Giraste hacia el ropero, el espejo devolvió tu mirada y te gustó lo que viste, sonreíste mientras decías entre dientes: “andá a cagar Carlos, ¡que la centralita te la atienda la pendejita, sí, esa, la nueva!”.
Tenías 20 minutos. Agarraste esa blusa abotonada que tanto te gustaba con la pollera que resaltaba tus piernas. “¿Tacos altos?, mmm… mejor no”, pensaste.
Lalo entró con un “Buenas, Doña”, indiferente.
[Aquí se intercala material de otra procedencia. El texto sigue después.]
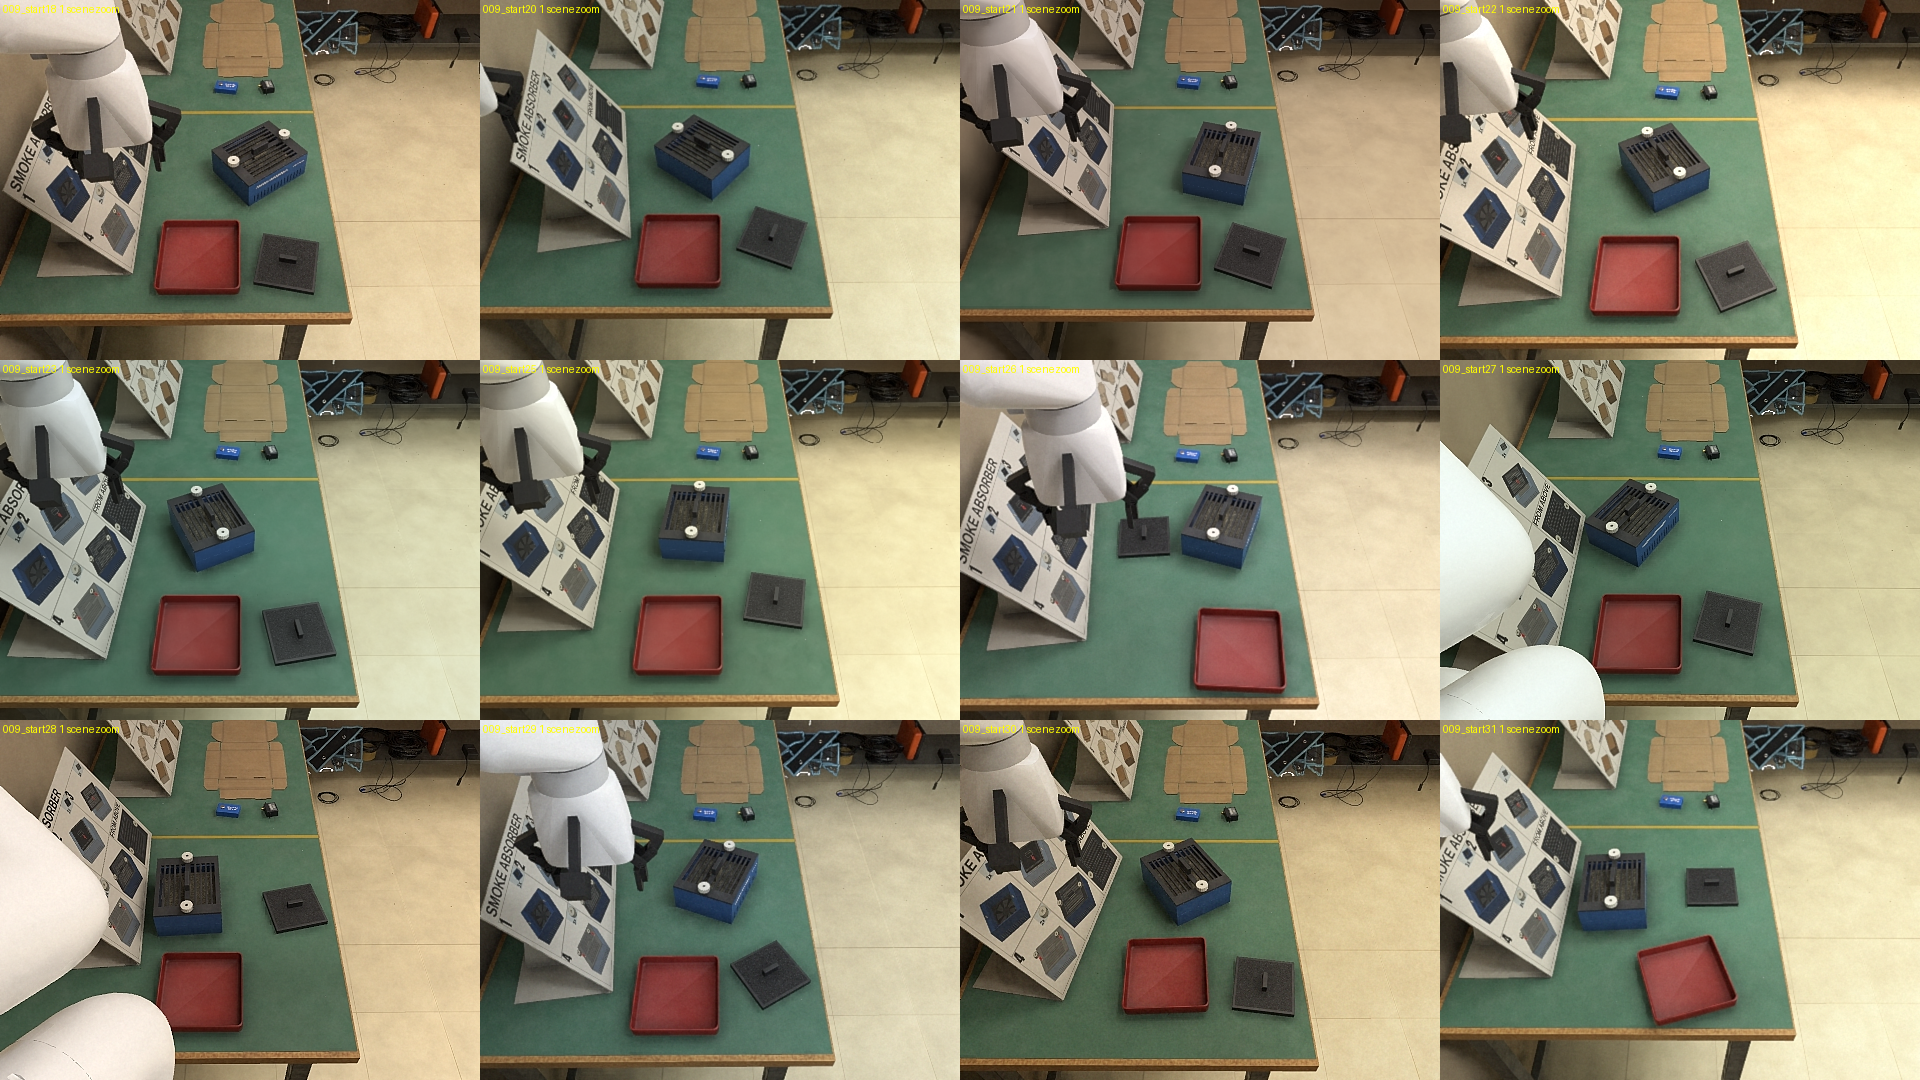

Te sorprendió lo bien que le quedaba esa barba incipiente. Enseguida notó que, efectivamente, no había agua y mirando por la ventana ensayó un par de teorías: “la presión de la calle viene bien, ¡capaz que el caño maestro está tapado, eh!”. Encaró para la puerta y te dijo “al mediodía vengo Doña, no se preocupe que debe ser una pavada”.
“Acordate que me llamo Dora, le dijiste mirándolo fijo”, y agregaste de corrido, “y tuteame por favor, te llevo unos añitos, pero no son tantos, ¡eh!”.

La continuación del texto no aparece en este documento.